Get rid of junk partitions in a USB falsh drive

I used to use a USB flash drive to install Windows or Linux to my machines. After I used a USB flash drive several times, something went wrong. One time after I put Linux (Ubuntu) to the drive, my machine refused to boot from it. Under Windows condition, I only get 1.78GB when I formated it even though it is a 2GB flash drive. I use my Xubuntu machine to look at the flash drive. I can read files in its partition with 1.78GB space. I knew something wrong in its partition table. I was intended to use fdisk to repartition it. Somehow I could not apply fdisk to the drive. In my case, it is /dev/sdb. fdisk could not work on that device.

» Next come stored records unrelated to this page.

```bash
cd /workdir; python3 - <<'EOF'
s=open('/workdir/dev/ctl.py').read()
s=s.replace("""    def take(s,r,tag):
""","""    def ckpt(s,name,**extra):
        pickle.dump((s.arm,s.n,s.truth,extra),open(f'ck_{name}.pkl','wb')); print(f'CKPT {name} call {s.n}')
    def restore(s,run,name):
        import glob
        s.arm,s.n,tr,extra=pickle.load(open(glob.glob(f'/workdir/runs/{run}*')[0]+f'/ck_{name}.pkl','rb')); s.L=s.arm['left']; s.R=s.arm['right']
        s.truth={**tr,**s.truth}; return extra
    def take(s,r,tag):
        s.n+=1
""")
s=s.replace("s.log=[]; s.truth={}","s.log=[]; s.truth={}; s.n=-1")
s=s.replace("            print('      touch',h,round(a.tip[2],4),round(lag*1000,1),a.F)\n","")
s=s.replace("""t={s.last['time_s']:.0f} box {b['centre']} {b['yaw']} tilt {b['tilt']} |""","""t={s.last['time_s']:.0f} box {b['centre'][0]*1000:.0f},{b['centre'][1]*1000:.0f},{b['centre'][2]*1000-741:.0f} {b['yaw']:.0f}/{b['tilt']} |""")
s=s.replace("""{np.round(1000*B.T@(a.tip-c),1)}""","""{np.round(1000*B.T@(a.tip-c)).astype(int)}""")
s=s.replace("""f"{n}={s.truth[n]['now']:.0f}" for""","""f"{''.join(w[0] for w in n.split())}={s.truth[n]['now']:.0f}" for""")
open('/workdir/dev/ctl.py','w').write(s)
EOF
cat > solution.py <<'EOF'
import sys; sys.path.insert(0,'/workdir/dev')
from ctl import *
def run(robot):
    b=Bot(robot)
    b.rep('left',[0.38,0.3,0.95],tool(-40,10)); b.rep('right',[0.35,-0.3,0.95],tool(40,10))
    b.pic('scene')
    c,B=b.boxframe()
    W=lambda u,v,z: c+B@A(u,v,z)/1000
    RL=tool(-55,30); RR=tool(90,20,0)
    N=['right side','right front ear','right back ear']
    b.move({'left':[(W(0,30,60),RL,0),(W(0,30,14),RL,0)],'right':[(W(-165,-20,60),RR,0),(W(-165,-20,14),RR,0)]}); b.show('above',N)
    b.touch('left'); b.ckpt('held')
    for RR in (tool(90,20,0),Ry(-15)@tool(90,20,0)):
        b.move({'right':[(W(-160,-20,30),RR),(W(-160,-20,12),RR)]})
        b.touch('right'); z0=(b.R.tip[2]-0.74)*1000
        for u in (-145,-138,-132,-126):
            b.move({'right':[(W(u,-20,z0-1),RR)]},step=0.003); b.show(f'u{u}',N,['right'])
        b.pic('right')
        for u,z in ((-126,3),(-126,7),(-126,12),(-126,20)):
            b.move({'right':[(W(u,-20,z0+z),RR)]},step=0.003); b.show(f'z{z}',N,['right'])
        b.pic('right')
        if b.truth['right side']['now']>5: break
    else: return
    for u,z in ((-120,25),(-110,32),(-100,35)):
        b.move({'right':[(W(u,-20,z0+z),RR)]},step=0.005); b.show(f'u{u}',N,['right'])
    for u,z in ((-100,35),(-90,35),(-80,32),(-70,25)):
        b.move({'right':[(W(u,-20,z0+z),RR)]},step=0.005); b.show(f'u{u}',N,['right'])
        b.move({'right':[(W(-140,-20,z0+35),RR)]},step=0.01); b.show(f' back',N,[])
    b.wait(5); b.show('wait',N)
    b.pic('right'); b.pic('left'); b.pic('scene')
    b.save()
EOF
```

Fortunately I had experiences of using LinSpire to do that job. I rebooted my machine by LinSpire CD (v5.0.59). After the system was alive, I opened a terminal window and execute the following commands:

df
# this cammand can help me to find out what is the device name for the flash drive
# I found mine is /dev/sda
umount /mnt/sda4
# sda4 is for my case
# you should check the df output to find out yours
fdisk /dev/sda
# use this tool, I deleted the existing partitions, a total mess
# create new partition and change the system id to fat16 (6)
# then write the partition table to the flash drive

Once the messed up partition table was cleaned, I switched back to Windows and formated the flash drive. Once again, I got 1.91GB space. This is correct space value.

If you encountered similar problem, you may adopt a similar strategy to get it straight.